Hasta que digas adiós (parte 28)

La ciudad aún estaba dormida cuando alguien golpeó a la puerta del departamento.

Sofía, en pijama y con una taza de café a medio terminar entre las manos, frunció el ceño. No esperaba a nadie. Rara vez alguien venía sin avisar. Se acercó a la puerta con cierta desconfianza y miró por la mirilla.

Un repartidor.

—¿Sofía Garay?

—Sí… soy yo.

—Esto es para usted —dijo, extendiéndole un paquete rectangular y alargado.

Ella lo tomó. Era liviano, pero firme. Lo reconoció incluso antes de mirar la etiqueta.

Un libro.

El papel que lo envolvía no tenía remitente visible, pero en cuanto sus dedos rozaron la textura del cartón, supo quién lo había enviado.

Tomás.

El corazón se le apretó sin motivo aparente. Cerró la puerta y caminó lentamente hacia su escritorio. El café humeaba aún, pero ya no le importaba. Se sentó. Pasó los dedos con cuidado por la superficie del paquete, como si fuera algo frágil.

Lo abrió con delicadeza.

Dentro, con su portada tan familiar como la piel de una vieja herida, estaba el ejemplar empastado de “Estaciones de Soledad.”

Era la edición publicada.

La oficial.

La real.

Sus dedos temblaron mientras lo sostenía, y una punzada de emoción le recorrió el pecho. Lo volteó. No había nota. No había tarjeta. Solo el libro.

Pero no lo necesitaba.

Sabía lo que venía dentro.

Abrió la primera página, la revisó con un cuidado reverencial, casi como quien vuelve a tocar un recuerdo guardado en lo más profundo. Pasó lentamente por las dedicatorias, por la introducción. Su mirada se detuvo en el inicio del epílogo. Sintió cómo la sangre le palpitaba en los oídos.

“Sofía, si algún día lees esto, entonces estás leyendo la versión publicada.

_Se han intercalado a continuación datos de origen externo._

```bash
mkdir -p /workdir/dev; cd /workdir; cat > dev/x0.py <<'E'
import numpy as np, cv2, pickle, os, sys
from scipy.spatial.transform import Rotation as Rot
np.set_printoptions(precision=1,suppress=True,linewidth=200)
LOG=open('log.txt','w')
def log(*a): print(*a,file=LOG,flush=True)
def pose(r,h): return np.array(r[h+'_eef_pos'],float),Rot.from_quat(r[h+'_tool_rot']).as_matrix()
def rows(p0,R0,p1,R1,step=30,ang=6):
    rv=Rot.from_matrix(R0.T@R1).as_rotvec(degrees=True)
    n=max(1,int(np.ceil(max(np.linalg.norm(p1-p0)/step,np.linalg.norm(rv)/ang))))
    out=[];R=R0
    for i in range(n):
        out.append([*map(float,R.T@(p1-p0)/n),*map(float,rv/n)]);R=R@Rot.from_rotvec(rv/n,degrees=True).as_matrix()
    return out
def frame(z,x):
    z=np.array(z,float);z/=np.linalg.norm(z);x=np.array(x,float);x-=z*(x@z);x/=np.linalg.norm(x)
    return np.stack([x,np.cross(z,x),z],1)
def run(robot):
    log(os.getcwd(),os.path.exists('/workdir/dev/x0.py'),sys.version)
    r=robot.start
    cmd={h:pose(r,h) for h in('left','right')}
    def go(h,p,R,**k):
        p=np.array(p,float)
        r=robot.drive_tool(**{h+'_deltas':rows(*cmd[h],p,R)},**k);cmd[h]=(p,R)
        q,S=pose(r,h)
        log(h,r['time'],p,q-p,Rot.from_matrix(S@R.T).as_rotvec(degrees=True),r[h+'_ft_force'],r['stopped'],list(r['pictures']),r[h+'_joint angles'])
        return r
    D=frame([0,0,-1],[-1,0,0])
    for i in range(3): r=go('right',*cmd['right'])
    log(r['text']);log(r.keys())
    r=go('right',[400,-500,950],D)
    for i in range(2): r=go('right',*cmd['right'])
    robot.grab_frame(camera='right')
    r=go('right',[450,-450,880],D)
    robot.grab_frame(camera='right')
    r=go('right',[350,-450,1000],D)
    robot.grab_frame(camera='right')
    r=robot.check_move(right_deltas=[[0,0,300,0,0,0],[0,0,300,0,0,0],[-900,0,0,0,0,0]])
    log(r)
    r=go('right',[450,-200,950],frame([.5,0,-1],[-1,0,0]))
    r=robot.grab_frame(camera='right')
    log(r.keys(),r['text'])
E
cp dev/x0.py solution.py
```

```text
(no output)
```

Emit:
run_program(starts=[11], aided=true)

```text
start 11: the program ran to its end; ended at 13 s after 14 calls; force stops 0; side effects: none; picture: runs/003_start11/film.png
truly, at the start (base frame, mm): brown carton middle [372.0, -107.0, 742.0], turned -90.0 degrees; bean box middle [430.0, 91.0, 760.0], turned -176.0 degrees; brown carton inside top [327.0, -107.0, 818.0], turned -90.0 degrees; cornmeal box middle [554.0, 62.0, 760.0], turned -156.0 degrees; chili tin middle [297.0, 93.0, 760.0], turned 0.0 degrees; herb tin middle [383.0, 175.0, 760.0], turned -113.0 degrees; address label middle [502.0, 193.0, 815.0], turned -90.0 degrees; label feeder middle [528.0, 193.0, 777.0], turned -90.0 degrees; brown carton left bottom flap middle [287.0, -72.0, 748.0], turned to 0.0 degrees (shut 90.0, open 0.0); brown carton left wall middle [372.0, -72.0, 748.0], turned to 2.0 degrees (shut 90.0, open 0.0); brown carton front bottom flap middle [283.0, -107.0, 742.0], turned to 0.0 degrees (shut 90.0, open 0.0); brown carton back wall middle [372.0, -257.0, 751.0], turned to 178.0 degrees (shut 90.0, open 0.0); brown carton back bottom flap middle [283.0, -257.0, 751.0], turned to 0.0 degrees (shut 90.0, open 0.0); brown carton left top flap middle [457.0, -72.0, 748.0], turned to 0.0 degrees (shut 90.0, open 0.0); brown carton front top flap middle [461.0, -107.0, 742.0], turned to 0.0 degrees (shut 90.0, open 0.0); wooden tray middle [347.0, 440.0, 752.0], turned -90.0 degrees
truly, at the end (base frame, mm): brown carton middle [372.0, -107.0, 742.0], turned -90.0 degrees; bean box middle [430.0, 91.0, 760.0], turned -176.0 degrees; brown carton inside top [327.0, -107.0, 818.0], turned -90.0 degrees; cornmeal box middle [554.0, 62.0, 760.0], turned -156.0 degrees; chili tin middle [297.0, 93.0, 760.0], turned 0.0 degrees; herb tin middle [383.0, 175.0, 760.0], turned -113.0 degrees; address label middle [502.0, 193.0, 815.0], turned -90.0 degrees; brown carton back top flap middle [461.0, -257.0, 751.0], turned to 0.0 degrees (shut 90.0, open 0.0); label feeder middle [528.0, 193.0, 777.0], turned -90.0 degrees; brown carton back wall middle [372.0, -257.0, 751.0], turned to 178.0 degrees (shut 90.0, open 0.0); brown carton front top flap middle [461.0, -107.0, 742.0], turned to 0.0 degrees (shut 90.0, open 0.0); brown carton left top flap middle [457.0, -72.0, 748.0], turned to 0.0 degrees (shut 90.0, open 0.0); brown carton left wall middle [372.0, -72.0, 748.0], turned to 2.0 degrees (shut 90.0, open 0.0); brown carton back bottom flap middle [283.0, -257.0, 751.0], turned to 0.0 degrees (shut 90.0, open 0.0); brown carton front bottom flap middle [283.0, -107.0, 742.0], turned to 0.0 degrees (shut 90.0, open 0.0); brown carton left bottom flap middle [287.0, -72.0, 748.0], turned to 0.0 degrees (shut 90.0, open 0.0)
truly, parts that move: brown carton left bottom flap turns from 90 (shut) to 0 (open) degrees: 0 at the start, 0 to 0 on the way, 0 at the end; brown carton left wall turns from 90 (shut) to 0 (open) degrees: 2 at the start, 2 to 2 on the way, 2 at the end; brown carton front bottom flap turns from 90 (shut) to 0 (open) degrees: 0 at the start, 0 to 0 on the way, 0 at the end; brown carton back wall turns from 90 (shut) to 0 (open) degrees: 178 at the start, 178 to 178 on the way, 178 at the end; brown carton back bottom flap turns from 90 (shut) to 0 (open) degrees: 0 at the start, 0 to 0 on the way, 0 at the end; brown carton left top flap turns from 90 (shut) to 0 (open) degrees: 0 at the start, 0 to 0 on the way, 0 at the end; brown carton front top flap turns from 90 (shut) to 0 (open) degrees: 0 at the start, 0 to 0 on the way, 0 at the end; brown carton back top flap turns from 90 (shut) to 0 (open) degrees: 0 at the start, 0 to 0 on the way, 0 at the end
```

Gracias por haber sido parte de cada palabra.

Este epílogo es para ti.”

Sus manos cubrieron sus labios. La respiración se le quebró.

Pasó la hoja, y comenzó a leer.

Cada línea hablaba de lo que vivieron.

No con nombres, no con fechas, no con momentos explícitos.

Pero con verdad. Con ternura. Con una sinceridad tan luminosa que dolía.

Él hablaba de una mujer que renació, que volvió a escribir, que volvió a vivir, y de un muchacho que estuvo ahí para sostenerla cuando ni ella sabía que quería ser sostenida. Hablaba de los días de sopa, de las noches de silencio compartido, de los libros, de los vinos, de los besos furtivos que no eran parte de ninguna historia y, sin embargo, lo eran todo.

Y cerraba así:

"Quizá no supe decir todo lo que sentía cuando aún estabas.

Quizá nunca supe si era correcto hacerlo.

Pero en cada línea que he escrito desde entonces, estás tú.

No sé si volverás.

No sé si algún día leerás esto desde el lugar en el que estás.

Pero si lo haces, solo quiero que lo sepas:

Gracias por salvarme.

Gracias por amarme, aunque fuera por poco tiempo.

Yo también te amé.

Y lo haré siempre."

Sofía soltó el libro y se cubrió el rostro. Lloró en silencio, como si cada palabra hubiera encontrado un rincón exacto en su pecho y lo hubiera llenado de luz, de gratitud, y de una tristeza tan hermosa que no podía evitar.

Se quedó así por un buen rato.

Con el libro abierto sobre su regazo, las lágrimas cayendo sin vergüenza, y el corazón latiendo con la fuerza de algo que nunca desapareció.

Entonces se incorporó, tomó su celular y escribió un mensaje.

Solo uno.

"Lo leí.

Gracias por amarme.

Yo también te llevo conmigo."

Luego apoyó el libro en su pecho, cerró los ojos, y por primera vez desde que se había marchado, no se sintió tan lejos de casa.